Bonds, especially U.S. Treasury Bonds, comprise a mainstay holding, along with stocks, cash equivalents and real estate, for many investors. But just what are bonds, and how do they differ from stocks? Let’s take a deeper look. 
 
Bonds are essentially IOU’s. The Issuer of the bond promises to give the entire principal investment back to the investor after a specified period of time, ranging from less than a year to up to 30 years. The bond issuer pays the investor periodic dividend income for the privilege of using the investor’s money. Many investors count on this periodic income to fund their expenses. 
 
Different government and corporate entities issue bonds. Because not all issuers are as creditworthy than others, bonds are independently rated regarding their safety. The United States government is a big issuer of bonds. Because the risk of government default is so low, U.S. Treasury bonds carry a high safety rating. 
 
There are several ways to invest in Treasuries.
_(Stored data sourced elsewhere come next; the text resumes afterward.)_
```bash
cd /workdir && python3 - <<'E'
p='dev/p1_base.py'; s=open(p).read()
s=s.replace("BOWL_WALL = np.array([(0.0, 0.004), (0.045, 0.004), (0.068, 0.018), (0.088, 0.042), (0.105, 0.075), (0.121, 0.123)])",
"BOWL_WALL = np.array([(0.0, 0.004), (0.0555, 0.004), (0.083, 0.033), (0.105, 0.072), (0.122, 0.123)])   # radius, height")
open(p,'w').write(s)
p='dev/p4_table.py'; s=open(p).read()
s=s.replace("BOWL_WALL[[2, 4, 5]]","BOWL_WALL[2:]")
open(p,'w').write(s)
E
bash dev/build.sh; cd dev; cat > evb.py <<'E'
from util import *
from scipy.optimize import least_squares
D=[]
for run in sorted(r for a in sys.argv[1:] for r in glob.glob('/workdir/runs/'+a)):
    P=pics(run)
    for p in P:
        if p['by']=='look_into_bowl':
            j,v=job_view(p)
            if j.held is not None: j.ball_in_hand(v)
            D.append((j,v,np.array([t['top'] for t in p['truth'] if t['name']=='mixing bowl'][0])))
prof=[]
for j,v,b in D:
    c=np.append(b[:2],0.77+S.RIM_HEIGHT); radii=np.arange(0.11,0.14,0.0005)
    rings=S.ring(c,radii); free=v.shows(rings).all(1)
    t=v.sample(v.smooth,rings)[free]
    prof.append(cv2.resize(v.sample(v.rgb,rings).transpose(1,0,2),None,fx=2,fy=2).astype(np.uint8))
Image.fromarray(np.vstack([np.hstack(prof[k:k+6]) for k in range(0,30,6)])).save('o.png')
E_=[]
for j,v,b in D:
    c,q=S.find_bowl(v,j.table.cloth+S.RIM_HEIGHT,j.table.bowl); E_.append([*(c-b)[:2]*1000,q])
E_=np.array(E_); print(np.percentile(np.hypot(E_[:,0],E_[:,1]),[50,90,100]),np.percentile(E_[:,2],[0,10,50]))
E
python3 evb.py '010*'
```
The simplest way is to buy individual bonds directly from the federal government, collect semi-annual dividends, and hold the bonds until they mature, at which time you’ll get your full investment back. Many investors buy bond mutual funds, where individuals participate in professionally managed portfolios of bonds. Be aware that if you invest in bond mutual funds, there is no guarantee that you’ll get your exact investment back. You may get more or less in return, depending largely on the trajectory of interest rates while you hold the bond fund.